What we are teaching them now is not helping them but only hurting them. Sometimes we have to cry with our kids to show them how much we love them. This is one of those times folks.

Jennifer Abell said...

IM1RU2,
OMG!! Are you residing in my head?
We are on the exact same page with this, my thoughts all the way.
There must be a minimum level of competentcy before we had these kids a piece of paper saying you EARNED a high school diploma. Afterall, once they get into the work force, no one is going to hand them a paycheck just for showing up, they have to EARN it!

im1ru2 said...

The following quote is what appeared in an article recently about the population shift in Charles County from Caucasian to African American:

"The school system's efforts to maintain and improve academic achievement appear to be working. A similar pattern is unfolding at the high school level, where an increasing percentage of students passed the High School Assessment in the two years since the state created the test, according to the county's data."

Well, now I am confused. All the running around to change the HSA testing requirements so soon after making them mandatory with this talk about Hillaryism and bridge building. So, which is it? Are we on track and getting better? And as legalbeagle stated in a recent blog -what race or skin color has to do with "brains" (I am paraphrasing here) is beyond me. So why then is it that everyone involved in education from the Top Administrators at the State and County levels to the Teacher in the classroom (not "everyone" as in "everyone", but as in the majority -and certainly as in those who are making the rules for sure!) trying to squash the HSAs?! If we ARE so on-track let the process created by those in charge and tasked to those in the education process, work its way through to fruition and let the diplomas fall where they may.

Or is it because, as stated in the same article just a few paragraphs later:
"Despite the measured improvement, however, the county's schools are not scoring as high as the region's top performers: Montgomery, Fairfax and Howard counties. In addition, SAT scores in Charles slipped in each of the past two years, as they did statewide."
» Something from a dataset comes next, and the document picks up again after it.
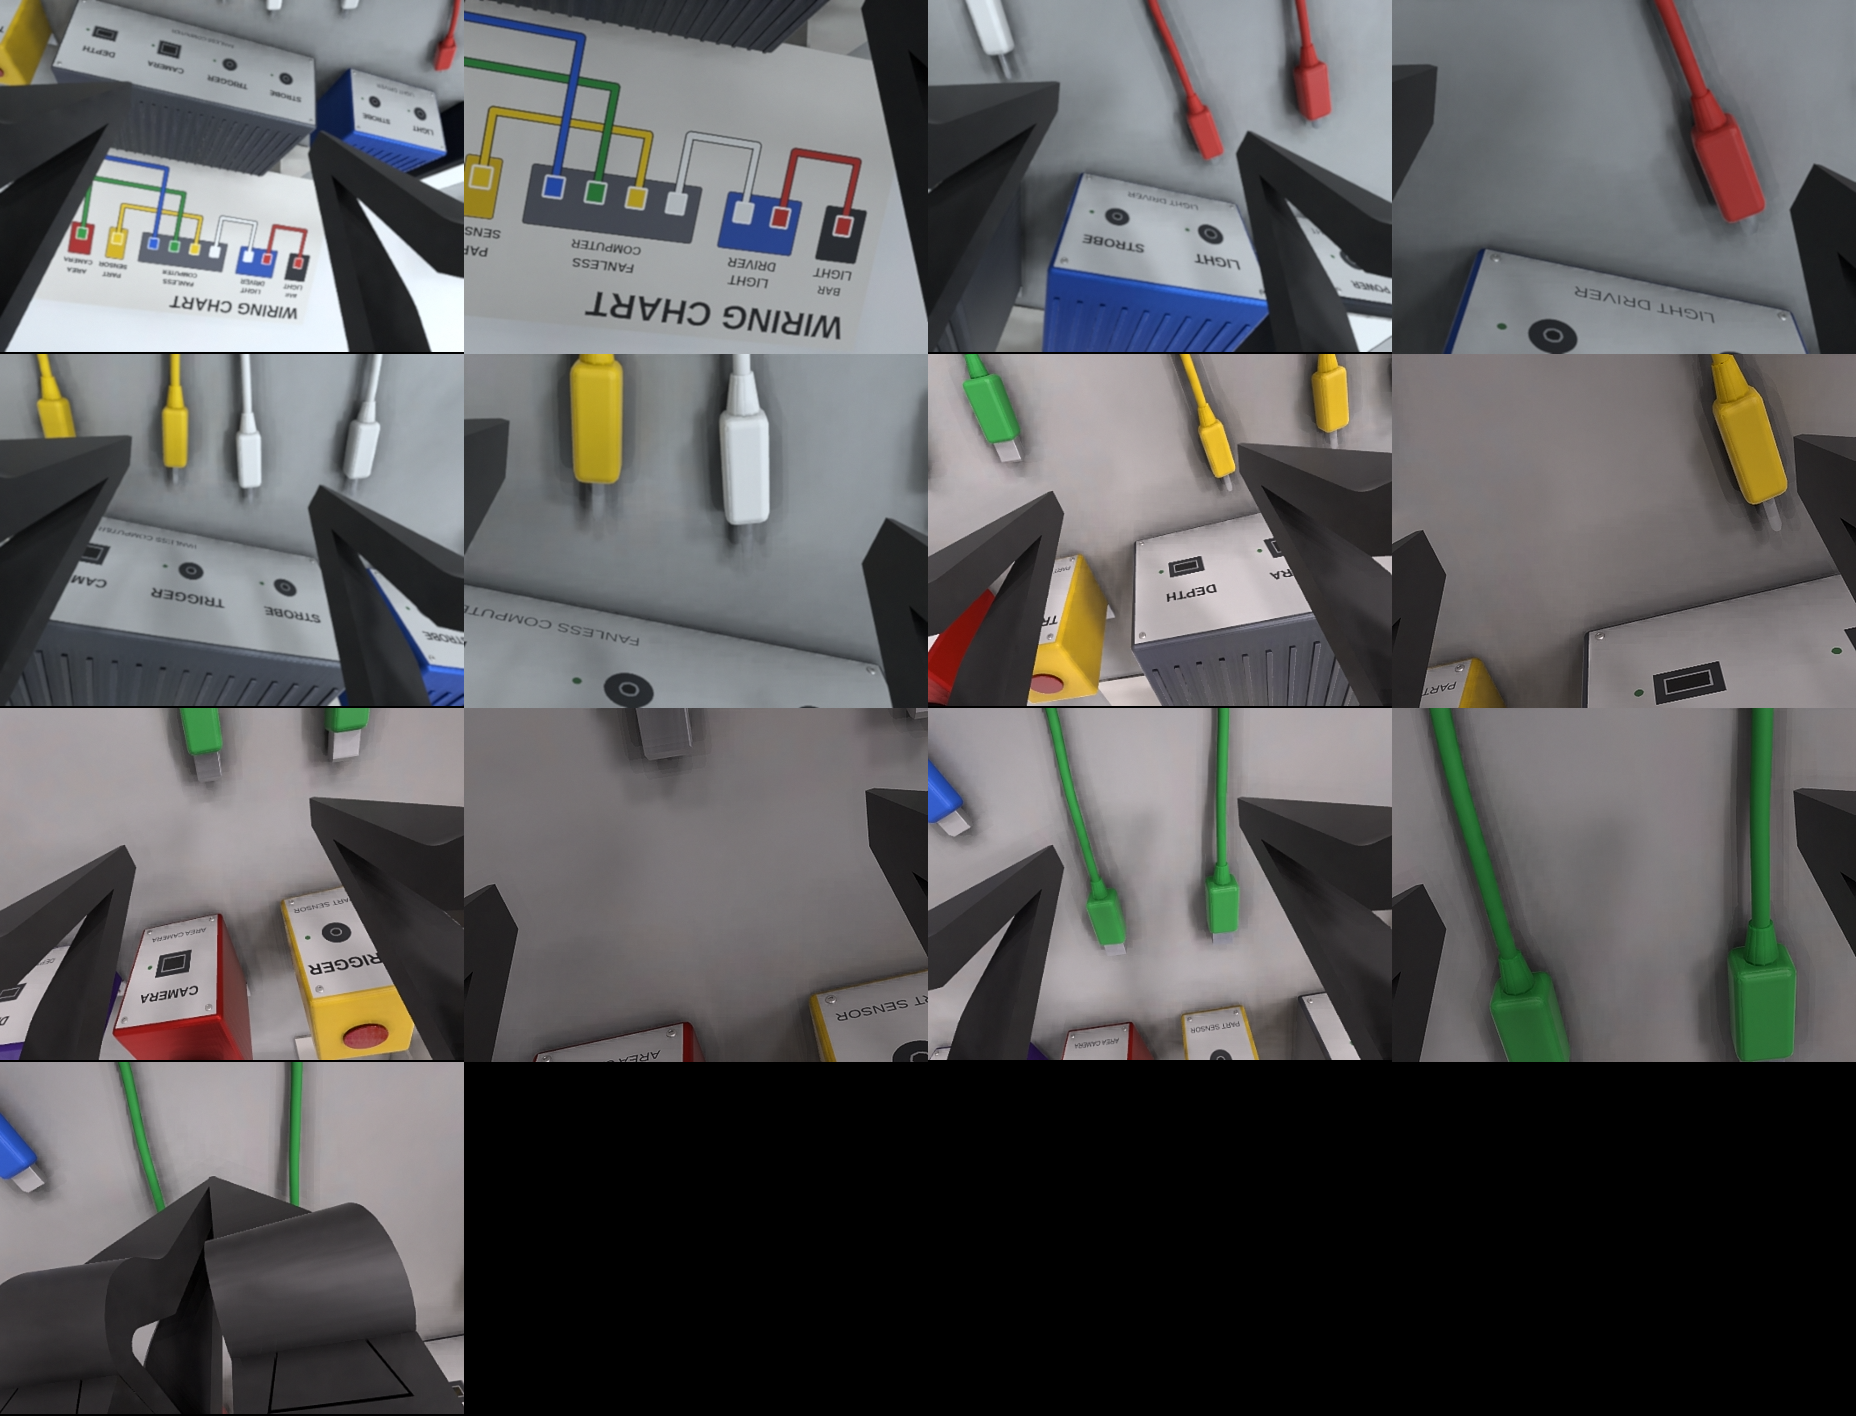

So, here we go again. The tale of two stories. One from each side of the mouth - or brain, so to speak. Can the kids pass the grade - pun intended, sorry- or not, especially when the curriculum is structured to the test at the end of the road and the student has more than one attempt at passing? Or, will the kids not pass muster and be able to get into competitive colleges or college at all because the SATs can't be "taught" as a curriculum type course and truly tap into the students learned knowledge of 12 years?

We seem to keep having problems with the same issues over and over and it’s beginning to look like the proverbial hamster will never get off the wheel. The tragedy is that we aren’t talking about a hamster in a cage on a wheel – this is our future, our kids stuck in a system which refuses to budge because of self-interest, not theirs or their future, which should be paramount to everything.

All teachers are not bad and in fact most are excellent. Our Educational System is broken – the political part, the money part, the rules part. Start with wiping out the monopoly and opening up free choice and we can really start to IMMEDIATELY make huge positive differences in our education system. Why? Because eliminating the monopoly creates competition which makes the product(s) better which makes the suppliers better which makes the customers better supplied, usually at a better price or they find a better supplier with a better product for less cost. And when it comes to the competition for education the demand for quality of the product will be extremely high.